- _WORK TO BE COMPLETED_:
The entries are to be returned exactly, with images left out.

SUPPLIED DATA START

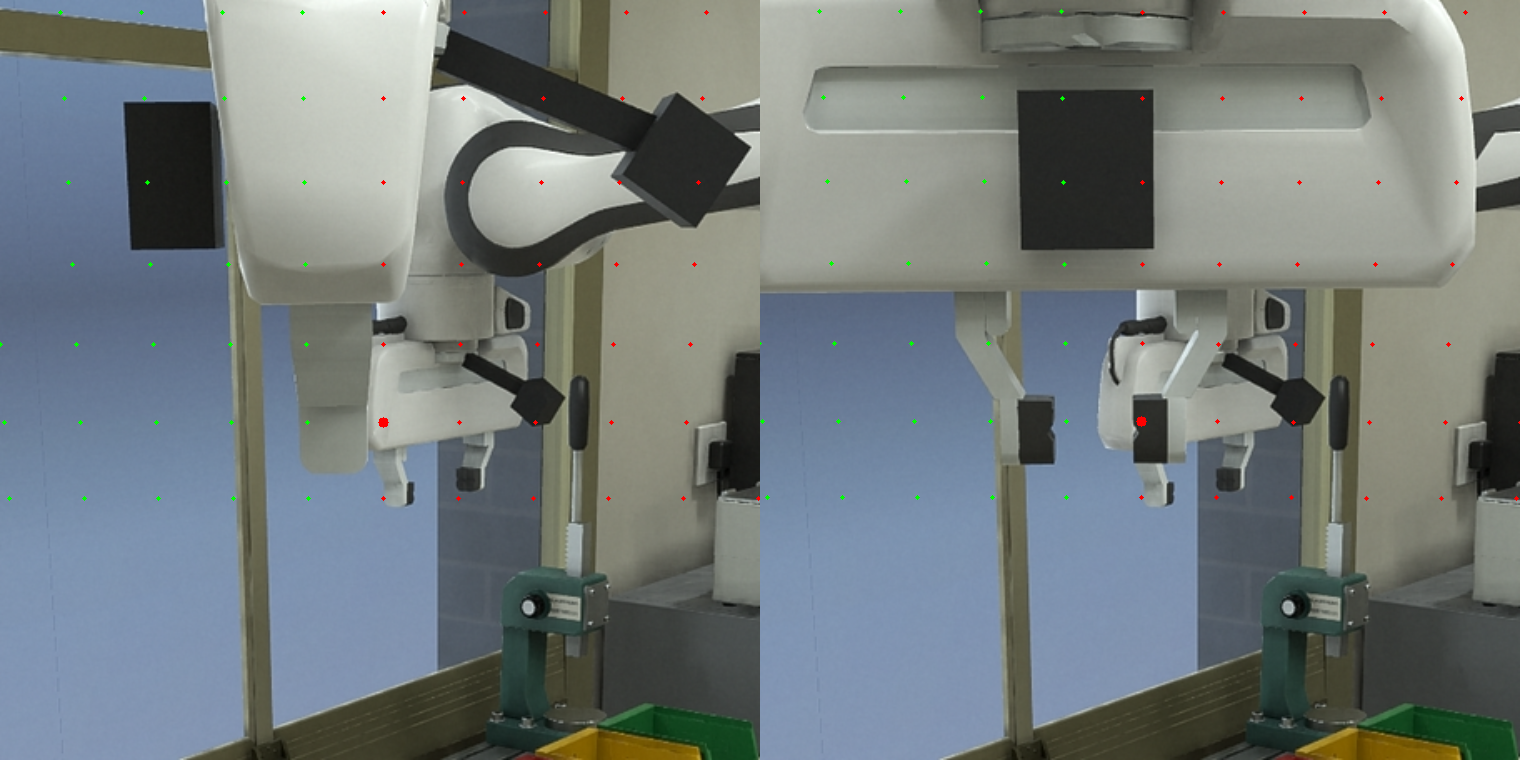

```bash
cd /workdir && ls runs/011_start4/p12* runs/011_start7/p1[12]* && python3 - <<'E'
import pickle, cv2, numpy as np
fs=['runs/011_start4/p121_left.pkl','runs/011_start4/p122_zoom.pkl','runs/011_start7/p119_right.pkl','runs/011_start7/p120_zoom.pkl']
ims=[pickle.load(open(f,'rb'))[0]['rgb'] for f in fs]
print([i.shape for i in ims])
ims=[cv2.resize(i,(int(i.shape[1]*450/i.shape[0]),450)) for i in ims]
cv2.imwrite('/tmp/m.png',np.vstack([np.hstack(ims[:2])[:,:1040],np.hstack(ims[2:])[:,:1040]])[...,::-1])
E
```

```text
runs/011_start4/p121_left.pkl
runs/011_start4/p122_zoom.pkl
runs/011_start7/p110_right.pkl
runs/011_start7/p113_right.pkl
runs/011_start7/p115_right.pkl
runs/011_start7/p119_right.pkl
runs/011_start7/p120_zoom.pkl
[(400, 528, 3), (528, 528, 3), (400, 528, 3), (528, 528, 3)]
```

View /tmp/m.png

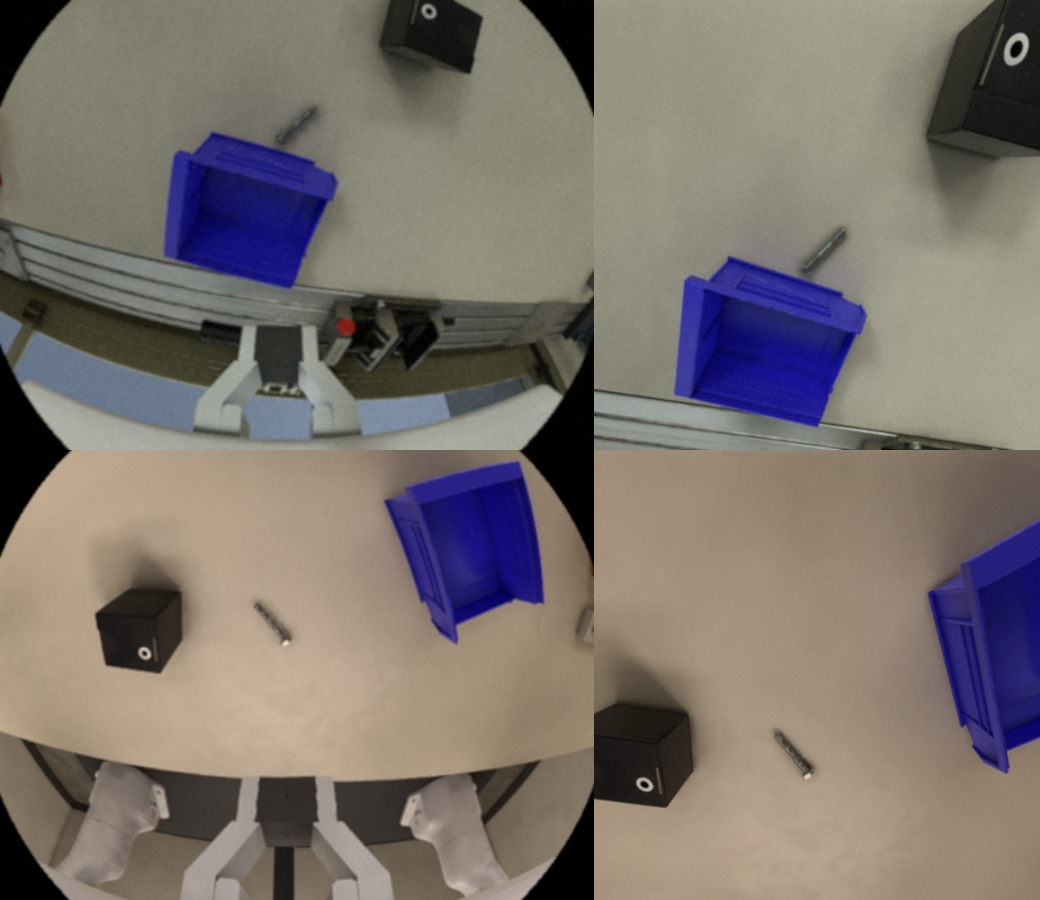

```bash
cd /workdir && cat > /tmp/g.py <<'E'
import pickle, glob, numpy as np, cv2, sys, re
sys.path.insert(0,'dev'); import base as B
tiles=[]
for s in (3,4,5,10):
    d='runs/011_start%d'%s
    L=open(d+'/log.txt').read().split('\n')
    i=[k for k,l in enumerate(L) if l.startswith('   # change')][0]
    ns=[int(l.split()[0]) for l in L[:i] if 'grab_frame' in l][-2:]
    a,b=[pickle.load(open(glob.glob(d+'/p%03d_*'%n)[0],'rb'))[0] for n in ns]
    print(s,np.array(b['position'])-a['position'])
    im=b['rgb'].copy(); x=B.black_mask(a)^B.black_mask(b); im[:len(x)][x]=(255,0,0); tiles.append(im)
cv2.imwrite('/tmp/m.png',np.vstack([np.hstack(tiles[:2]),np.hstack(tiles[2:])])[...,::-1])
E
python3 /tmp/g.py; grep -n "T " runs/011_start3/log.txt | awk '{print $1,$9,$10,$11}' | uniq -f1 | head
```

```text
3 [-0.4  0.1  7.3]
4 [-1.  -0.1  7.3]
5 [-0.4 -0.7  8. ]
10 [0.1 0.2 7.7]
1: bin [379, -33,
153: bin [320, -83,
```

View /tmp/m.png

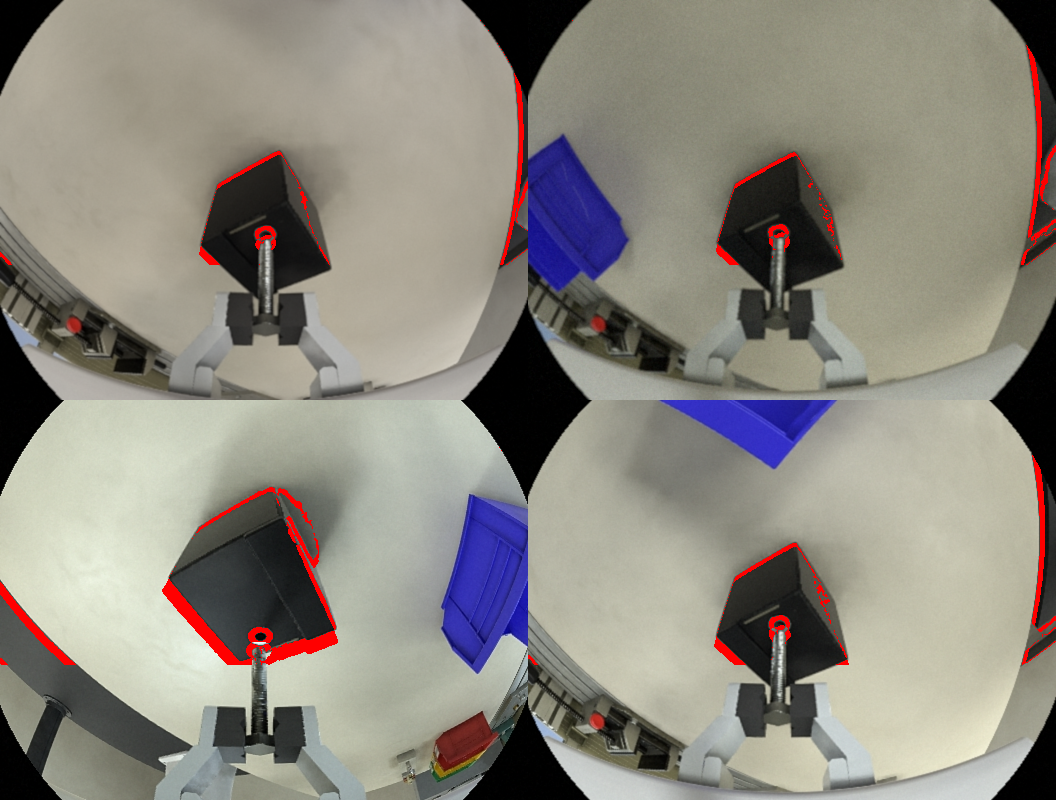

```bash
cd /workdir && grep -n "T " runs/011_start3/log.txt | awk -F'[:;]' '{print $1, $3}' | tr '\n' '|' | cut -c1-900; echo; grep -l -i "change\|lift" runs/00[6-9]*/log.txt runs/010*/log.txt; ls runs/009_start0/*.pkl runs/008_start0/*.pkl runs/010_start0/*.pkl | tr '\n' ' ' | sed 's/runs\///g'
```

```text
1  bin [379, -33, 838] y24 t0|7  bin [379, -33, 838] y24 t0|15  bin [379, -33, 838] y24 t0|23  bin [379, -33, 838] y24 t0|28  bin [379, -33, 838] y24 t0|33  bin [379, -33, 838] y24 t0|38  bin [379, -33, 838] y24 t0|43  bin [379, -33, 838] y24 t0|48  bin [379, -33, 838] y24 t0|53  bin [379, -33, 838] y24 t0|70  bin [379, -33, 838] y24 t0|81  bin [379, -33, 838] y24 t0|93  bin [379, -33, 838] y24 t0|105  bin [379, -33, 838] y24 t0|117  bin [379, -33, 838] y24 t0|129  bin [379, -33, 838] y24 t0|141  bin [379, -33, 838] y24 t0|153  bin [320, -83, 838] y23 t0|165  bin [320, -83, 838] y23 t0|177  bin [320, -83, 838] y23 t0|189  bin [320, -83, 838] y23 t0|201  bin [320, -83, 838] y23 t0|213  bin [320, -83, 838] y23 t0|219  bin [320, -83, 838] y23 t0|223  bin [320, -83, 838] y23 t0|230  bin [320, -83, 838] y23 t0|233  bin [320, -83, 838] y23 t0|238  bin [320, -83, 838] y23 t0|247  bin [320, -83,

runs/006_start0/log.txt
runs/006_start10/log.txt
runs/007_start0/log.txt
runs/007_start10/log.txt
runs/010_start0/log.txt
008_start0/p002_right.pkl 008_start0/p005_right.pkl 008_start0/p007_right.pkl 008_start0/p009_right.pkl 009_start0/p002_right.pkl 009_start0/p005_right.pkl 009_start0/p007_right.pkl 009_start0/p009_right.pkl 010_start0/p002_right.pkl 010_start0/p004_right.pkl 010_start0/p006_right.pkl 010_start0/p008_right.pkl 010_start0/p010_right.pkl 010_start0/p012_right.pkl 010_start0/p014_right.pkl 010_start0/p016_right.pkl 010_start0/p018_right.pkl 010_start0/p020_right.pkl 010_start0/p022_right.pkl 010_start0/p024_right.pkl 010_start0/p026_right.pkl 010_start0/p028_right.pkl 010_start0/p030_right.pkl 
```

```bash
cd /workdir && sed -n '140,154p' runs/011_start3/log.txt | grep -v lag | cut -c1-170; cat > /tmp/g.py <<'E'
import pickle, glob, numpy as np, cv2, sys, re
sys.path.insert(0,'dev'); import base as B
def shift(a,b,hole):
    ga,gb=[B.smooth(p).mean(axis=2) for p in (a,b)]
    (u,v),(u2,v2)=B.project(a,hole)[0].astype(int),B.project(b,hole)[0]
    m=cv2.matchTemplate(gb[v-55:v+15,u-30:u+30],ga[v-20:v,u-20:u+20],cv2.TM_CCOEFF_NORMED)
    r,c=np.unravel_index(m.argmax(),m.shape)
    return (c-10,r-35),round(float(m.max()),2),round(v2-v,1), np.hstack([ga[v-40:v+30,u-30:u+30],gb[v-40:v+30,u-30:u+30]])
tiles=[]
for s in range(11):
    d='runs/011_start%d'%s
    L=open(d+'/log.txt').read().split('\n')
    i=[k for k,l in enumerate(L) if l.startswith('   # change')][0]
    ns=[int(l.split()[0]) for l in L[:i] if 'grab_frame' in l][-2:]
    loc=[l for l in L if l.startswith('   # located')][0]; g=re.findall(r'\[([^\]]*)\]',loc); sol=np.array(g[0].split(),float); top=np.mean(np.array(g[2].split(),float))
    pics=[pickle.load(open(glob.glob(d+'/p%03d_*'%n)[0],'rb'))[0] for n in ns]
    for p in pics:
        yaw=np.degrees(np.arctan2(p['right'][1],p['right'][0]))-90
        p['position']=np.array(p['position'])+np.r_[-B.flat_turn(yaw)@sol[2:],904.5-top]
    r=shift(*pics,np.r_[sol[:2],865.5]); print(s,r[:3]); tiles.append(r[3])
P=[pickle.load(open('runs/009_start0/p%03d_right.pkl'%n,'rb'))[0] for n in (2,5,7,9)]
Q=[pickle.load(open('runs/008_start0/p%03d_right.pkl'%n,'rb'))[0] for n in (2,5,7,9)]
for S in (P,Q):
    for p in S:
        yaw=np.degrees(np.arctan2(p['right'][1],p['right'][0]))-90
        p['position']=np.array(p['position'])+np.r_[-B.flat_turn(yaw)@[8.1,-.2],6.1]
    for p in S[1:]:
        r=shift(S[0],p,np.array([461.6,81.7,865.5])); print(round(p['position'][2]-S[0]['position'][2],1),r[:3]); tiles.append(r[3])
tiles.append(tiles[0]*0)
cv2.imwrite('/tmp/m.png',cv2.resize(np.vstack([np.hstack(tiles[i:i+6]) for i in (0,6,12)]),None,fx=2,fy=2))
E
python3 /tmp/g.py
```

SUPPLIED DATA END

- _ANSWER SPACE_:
```bash
cd /workdir && ls runs/011_start4/p12* runs/011_start7/p1[12]* && python3 - <<'E'
import pickle, cv2, numpy as np
fs=['runs/011_start4/p121_left.pkl','runs/011_start4/p122_zoom.pkl','runs/011_start7/p119_right.pkl','runs/011_start7/p120_zoom.pkl']
ims=[pickle.load(open(f,'rb'))[0]['rgb'] for f in fs]
print([i.shape for i in ims])
ims=[cv2.resize(i,(int(i.shape[1]*450/i.shape[0]),450)) for i in ims]
cv2.imwrite('/tmp/m.png',np.vstack([np.hstack(ims[:2])[:,:1040],np.hstack(ims[2:])[:,:1040]])[...,::-1])
E
```

```text
runs/011_start4/p121_left.pkl
runs/011_start4/p122_zoom.pkl
runs/011_start7/p110_right.pkl
runs/011_start7/p113_right.pkl
runs/011_start7/p115_right.pkl
runs/011_start7/p119_right.pkl
runs/011_start7/p120_zoom.pkl
[(400, 528, 3), (528, 528, 3), (400, 528, 3), (528, 528, 3)]
```

View /tmp/m.png


```bash
cd /workdir && cat > /tmp/g.py <<'E'
import pickle, glob, numpy as np, cv2, sys, re
sys.path.insert(0,'dev'); import base as B
tiles=[]
for s in (3,4,5,10):
    d='runs/011_start%d'%s
    L=open(d+'/log.txt').read().split('\n')
    i=[k for k,l in enumerate(L) if l.startswith('   # change')][0]
    ns=[int(l.split()[0]) for l in L[:i] if 'grab_frame' in l][-2:]
    a,b=[pickle.load(open(glob.glob(d+'/p%03d_*'%n)[0],'rb'))[0] for n in ns]
    print(s,np.array(b['position'])-a['position'])
    im=b['rgb'].copy(); x=B.black_mask(a)^B.black_mask(b); im[:len(x)][x]=(255,0,0); tiles.append(im)
cv2.imwrite('/tmp/m.png',np.vstack([np.hstack(tiles[:2]),np.hstack(tiles[2:])])[...,::-1])
E
python3 /tmp/g.py; grep -n "T " runs/011_start3/log.txt | awk '{print $1,$9,$10,$11}' | uniq -f1 | head
```

```text
3 [-0.4  0.1  7.3]
4 [-1.  -0.1  7.3]
5 [-0.4 -0.7  8. ]
10 [0.1 0.2 7.7]
1: bin [379, -33,
153: bin [320, -83,
```

View /tmp/m.png


```bash
cd /workdir && grep -n "T " runs/011_start3/log.txt | awk -F'[:;]' '{print $1, $3}' | tr '\n' '|' | cut -c1-900; echo; grep -l -i "change\|lift" runs/00[6-9]*/log.txt runs/010*/log.txt; ls runs/009_start0/*.pkl runs/008_start0/*.pkl runs/010_start0/*.pkl | tr '\n' ' ' | sed 's/runs\///g'
```

```text
1  bin [379, -33, 838] y24 t0|7  bin [379, -33, 838] y24 t0|15  bin [379, -33, 838] y24 t0|23  bin [379, -33, 838] y24 t0|28  bin [379, -33, 838] y24 t0|33  bin [379, -33, 838] y24 t0|38  bin [379, -33, 838] y24 t0|43  bin [379, -33, 838] y24 t0|48  bin [379, -33, 838] y24 t0|53  bin [379, -33, 838] y24 t0|70  bin [379, -33, 838] y24 t0|81  bin [379, -33, 838] y24 t0|93  bin [379, -33, 838] y24 t0|105  bin [379, -33, 838] y24 t0|117  bin [379, -33, 838] y24 t0|129  bin [379, -33, 838] y24 t0|141  bin [379, -33, 838] y24 t0|153  bin [320, -83, 838] y23 t0|165  bin [320, -83, 838] y23 t0|177  bin [320, -83, 838] y23 t0|189  bin [320, -83, 838] y23 t0|201  bin [320, -83, 838] y23 t0|213  bin [320, -83, 838] y23 t0|219  bin [320, -83, 838] y23 t0|223  bin [320, -83, 838] y23 t0|230  bin [320, -83, 838] y23 t0|233  bin [320, -83, 838] y23 t0|238  bin [320, -83, 838] y23 t0|247  bin [320, -83,

runs/006_start0/log.txt
runs/006_start10/log.txt
runs/007_start0/log.txt
runs/007_start10/log.txt
runs/010_start0/log.txt
008_start0/p002_right.pkl 008_start0/p005_right.pkl 008_start0/p007_right.pkl 008_start0/p009_right.pkl 009_start0/p002_right.pkl 009_start0/p005_right.pkl 009_start0/p007_right.pkl 009_start0/p009_right.pkl 010_start0/p002_right.pkl 010_start0/p004_right.pkl 010_start0/p006_right.pkl 010_start0/p008_right.pkl 010_start0/p010_right.pkl 010_start0/p012_right.pkl 010_start0/p014_right.pkl 010_start0/p016_right.pkl 010_start0/p018_right.pkl 010_start0/p020_right.pkl 010_start0/p022_right.pkl 010_start0/p024_right.pkl 010_start0/p026_right.pkl 010_start0/p028_right.pkl 010_start0/p030_right.pkl 
```

```bash
cd /workdir && sed -n '140,154p' runs/011_start3/log.txt | grep -v lag | cut -c1-170; cat > /tmp/g.py <<'E'
import pickle, glob, numpy as np, cv2, sys, re
sys.path.insert(0,'dev'); import base as B
def shift(a,b,hole):
    ga,gb=[B.smooth(p).mean(axis=2) for p in (a,b)]
    (u,v),(u2,v2)=B.project(a,hole)[0].astype(int),B.project(b,hole)[0]
    m=cv2.matchTemplate(gb[v-55:v+15,u-30:u+30],ga[v-20:v,u-20:u+20],cv2.TM_CCOEFF_NORMED)
    r,c=np.unravel_index(m.argmax(),m.shape)
    return (c-10,r-35),round(float(m.max()),2),round(v2-v,1), np.hstack([ga[v-40:v+30,u-30:u+30],gb[v-40:v+30,u-30:u+30]])
tiles=[]
for s in range(11):
    d='runs/011_start%d'%s
    L=open(d+'/log.txt').read().split('\n')
    i=[k for k,l in enumerate(L) if l.startswith('   # change')][0]
    ns=[int(l.split()[0]) for l in L[:i] if 'grab_frame' in l][-2:]
    loc=[l for l in L if l.startswith('   # located')][0]; g=re.findall(r'\[([^\]]*)\]',loc); sol=np.array(g[0].split(),float); top=np.mean(np.array(g[2].split(),float))
    pics=[pickle.load(open(glob.glob(d+'/p%03d_*'%n)[0],'rb'))[0] for n in ns]
    for p in pics:
        yaw=np.degrees(np.arctan2(p['right'][1],p['right'][0]))-90
        p['position']=np.array(p['position'])+np.r_[-B.flat_turn(yaw)@sol[2:],904.5-top]
    r=shift(*pics,np.r_[sol[:2],865.5]); print(s,r[:3]); tiles.append(r[3])
P=[pickle.load(open('runs/009_start0/p%03d_right.pkl'%n,'rb'))[0] for n in (2,5,7,9)]
Q=[pickle.load(open('runs/008_start0/p%03d_right.pkl'%n,'rb'))[0] for n in (2,5,7,9)]
for S in (P,Q):
    for p in S:
        yaw=np.degrees(np.arctan2(p['right'][1],p['right'][0]))-90
        p['position']=np.array(p['position'])+np.r_[-B.flat_turn(yaw)@[8.1,-.2],6.1]
    for p in S[1:]:
        r=shift(S[0],p,np.array([461.6,81.7,865.5])); print(round(p['position'][2]-S[0]['position'][2],1),r[:3]); tiles.append(r[3])
tiles.append(tiles[0]*0)
cv2.imwrite('/tmp/m.png',cv2.resize(np.vstack([np.hstack(tiles[i:i+6]) for i in (0,6,12)]),None,fx=2,fy=2))
E
python3 /tmp/g.py
```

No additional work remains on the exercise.